When residents at Ada Belfield Home for Older People were asked for their ideas of what to call a new £10m home in Belper there was only one choice for them.
So the 40-bed home and library being built by the county council to replace it in Derwent Street will be called Ada Belfield Centre and Belper Library.
Council leader Councillor Barry Lewis said:
“It was important to listen to the current residents’ views on the name for the new care home which is why we’ve embraced their suggestion.
“Although of a different political persuasion, there is no doubt that Ada Belfield played a pivotal role in Belper throughout her career and we are pleased to continue to honour her dedication.
“If it’s good enough for New York to be named twice, then it’s good enough for Ada Belfield.”
Philanthropist and magistrate Ada Belfield was an alderman on Derbyshire County Council from 1940 to 1970.
She was chairman of the former Belper Urban District Council, on which she served from 1949 to 1955.
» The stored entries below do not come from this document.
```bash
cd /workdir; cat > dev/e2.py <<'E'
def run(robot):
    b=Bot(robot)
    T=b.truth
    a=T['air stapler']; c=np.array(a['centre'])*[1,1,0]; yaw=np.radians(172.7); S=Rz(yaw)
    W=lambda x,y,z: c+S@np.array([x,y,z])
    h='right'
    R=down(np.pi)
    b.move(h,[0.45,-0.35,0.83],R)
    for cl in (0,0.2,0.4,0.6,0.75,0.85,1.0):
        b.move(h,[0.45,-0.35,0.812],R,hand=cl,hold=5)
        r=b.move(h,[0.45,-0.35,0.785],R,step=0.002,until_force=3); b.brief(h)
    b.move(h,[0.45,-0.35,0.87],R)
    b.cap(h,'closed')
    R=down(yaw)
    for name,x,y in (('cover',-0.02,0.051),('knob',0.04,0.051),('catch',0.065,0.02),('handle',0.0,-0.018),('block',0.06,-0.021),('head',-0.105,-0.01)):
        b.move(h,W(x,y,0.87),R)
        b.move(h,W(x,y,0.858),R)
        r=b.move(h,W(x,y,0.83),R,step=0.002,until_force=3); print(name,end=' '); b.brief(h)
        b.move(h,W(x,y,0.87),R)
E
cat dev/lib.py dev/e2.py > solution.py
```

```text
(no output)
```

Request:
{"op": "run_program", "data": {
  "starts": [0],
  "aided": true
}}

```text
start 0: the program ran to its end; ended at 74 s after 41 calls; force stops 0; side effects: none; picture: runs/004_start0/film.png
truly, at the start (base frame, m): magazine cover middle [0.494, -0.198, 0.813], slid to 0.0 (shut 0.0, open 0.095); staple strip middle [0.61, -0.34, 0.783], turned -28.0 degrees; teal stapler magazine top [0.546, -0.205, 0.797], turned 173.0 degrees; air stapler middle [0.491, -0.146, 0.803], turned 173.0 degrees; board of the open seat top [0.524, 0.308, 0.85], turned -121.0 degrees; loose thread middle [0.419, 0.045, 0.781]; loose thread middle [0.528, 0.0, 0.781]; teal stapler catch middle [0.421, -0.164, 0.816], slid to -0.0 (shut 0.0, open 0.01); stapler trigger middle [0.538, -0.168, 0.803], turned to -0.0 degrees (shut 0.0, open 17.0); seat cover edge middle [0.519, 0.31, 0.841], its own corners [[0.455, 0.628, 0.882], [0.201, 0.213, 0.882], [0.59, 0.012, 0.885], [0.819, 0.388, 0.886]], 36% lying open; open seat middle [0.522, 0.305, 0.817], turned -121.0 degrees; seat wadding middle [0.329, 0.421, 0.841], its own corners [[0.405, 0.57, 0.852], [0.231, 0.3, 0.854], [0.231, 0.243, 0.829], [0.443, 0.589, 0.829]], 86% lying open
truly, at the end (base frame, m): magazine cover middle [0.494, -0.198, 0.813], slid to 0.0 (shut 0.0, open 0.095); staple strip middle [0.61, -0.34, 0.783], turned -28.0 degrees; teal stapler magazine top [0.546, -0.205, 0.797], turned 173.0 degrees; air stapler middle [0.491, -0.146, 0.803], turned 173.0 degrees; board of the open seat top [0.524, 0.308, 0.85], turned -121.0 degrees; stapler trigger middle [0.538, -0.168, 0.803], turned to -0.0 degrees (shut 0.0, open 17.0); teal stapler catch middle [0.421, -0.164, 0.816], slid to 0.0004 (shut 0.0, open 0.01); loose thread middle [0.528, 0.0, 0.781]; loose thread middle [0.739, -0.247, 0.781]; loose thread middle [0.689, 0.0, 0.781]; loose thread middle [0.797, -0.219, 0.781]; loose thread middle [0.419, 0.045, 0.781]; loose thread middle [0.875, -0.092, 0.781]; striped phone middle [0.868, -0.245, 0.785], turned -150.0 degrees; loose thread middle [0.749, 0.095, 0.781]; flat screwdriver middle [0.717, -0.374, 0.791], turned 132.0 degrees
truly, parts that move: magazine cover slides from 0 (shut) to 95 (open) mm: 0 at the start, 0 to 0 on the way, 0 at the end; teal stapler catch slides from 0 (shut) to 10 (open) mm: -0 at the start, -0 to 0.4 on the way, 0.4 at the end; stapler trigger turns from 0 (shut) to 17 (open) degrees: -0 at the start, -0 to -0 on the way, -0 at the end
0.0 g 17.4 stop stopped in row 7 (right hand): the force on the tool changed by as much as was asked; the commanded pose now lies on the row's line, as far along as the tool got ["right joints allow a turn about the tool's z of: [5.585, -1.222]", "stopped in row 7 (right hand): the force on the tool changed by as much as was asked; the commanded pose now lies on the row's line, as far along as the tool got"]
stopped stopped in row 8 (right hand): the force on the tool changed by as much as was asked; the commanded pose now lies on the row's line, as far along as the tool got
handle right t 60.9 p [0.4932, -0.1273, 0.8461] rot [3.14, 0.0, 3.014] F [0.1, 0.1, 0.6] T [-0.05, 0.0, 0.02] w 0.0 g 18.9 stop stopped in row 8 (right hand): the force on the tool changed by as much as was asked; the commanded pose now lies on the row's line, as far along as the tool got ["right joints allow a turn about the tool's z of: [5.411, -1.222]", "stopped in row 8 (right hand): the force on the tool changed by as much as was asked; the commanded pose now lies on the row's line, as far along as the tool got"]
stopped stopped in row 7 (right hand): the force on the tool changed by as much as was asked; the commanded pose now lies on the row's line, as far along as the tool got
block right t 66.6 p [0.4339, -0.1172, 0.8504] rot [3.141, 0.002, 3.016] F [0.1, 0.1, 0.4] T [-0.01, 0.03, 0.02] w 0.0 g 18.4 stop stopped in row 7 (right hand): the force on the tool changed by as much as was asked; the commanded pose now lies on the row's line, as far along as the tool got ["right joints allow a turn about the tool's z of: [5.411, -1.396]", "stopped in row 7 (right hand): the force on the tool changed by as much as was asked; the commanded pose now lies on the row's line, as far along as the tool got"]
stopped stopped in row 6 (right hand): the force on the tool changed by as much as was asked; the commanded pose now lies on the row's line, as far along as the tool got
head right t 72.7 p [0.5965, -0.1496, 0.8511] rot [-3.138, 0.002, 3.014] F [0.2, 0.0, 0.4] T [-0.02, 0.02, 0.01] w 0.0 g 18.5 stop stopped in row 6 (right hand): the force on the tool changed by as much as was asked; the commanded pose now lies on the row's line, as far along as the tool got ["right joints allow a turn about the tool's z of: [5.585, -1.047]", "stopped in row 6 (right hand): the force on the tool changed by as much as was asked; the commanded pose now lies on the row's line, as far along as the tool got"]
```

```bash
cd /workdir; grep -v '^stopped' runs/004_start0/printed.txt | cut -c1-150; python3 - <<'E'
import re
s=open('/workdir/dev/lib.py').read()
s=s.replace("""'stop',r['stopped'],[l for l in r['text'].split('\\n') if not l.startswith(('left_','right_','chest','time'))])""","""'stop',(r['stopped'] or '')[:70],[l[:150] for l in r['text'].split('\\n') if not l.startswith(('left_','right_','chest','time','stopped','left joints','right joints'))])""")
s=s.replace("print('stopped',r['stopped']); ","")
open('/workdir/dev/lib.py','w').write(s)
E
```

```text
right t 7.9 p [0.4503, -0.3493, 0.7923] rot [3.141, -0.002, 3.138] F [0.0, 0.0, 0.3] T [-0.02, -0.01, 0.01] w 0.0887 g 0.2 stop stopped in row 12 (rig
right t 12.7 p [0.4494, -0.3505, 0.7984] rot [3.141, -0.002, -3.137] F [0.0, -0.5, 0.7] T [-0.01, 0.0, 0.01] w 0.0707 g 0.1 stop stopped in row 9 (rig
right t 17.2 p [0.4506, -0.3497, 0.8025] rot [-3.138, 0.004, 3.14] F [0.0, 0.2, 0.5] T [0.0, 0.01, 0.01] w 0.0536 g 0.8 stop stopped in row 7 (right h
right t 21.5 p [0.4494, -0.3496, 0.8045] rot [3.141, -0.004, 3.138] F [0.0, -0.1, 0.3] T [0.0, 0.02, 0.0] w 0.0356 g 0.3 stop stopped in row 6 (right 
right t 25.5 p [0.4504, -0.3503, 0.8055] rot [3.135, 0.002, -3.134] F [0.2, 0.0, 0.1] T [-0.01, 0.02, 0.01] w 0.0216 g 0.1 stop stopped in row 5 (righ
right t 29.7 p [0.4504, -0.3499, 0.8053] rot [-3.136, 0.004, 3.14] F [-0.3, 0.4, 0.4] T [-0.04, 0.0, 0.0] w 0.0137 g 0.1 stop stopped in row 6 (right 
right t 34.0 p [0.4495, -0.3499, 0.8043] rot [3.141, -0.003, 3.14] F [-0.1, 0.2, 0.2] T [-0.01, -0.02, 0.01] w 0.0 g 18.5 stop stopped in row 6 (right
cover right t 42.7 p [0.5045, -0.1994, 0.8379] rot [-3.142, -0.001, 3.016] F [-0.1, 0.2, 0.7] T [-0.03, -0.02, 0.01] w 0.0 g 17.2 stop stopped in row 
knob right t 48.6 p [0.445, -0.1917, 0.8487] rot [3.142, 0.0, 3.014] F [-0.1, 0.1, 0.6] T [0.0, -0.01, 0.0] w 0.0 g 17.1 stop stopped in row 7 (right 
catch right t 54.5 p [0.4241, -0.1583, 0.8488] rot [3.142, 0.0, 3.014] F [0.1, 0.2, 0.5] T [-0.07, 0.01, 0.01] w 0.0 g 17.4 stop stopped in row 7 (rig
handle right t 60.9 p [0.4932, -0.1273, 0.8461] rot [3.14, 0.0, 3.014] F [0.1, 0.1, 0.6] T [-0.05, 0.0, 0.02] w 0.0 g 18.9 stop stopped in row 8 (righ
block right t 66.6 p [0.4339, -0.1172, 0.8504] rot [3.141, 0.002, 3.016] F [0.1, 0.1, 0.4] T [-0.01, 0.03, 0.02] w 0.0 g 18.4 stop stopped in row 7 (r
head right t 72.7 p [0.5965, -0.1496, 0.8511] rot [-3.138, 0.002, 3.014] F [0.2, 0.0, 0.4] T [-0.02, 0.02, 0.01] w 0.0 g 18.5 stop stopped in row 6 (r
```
She was associated with the Derby and Derbyshire Association for the Deaf and the Derby and Derbyshire Association for the Blind. In 1962 she was awarded an MBE.
She lived in the care home which bore her name and died in 1979.
The state-of-the-art replacement home is being built on the site of the former Thornton’s factory in Derwent Street.
Contractors Robertson Construction Group have been continuing to clear the site of redundant factory buildings to replace the home on Field Lane which no longer meets modern standard.
All the current residents will be offered a home in the new development.
Councillor Jean Wharmby, Cabinet Member for Adult Care, said:
“This is part of our commitment to provide high quality care homes to ensure older people get the care and support they need.
“The standard of care our staff offer at Ada Belfield is not in doubt but the building simply doesn’t meet the modern standards that we have come to expect and our residents deserve.
“This new building will be a wonderful addition to the town while retaining the much-loved history of the original site.”
As the site sits within the Derwent Valley Mills World Heritage Site, the building has been designed to reflect this.
The factory’s original Derwent Street façade is being retained along with the oldest factory where the brand new library will be housed with the design showcasing the original architecture.
It will replace the current library in Bridge Street, allowing easier access with a pedestrian link from the new development to town centre shops.
It is hoped the new development will be completed in January 2020.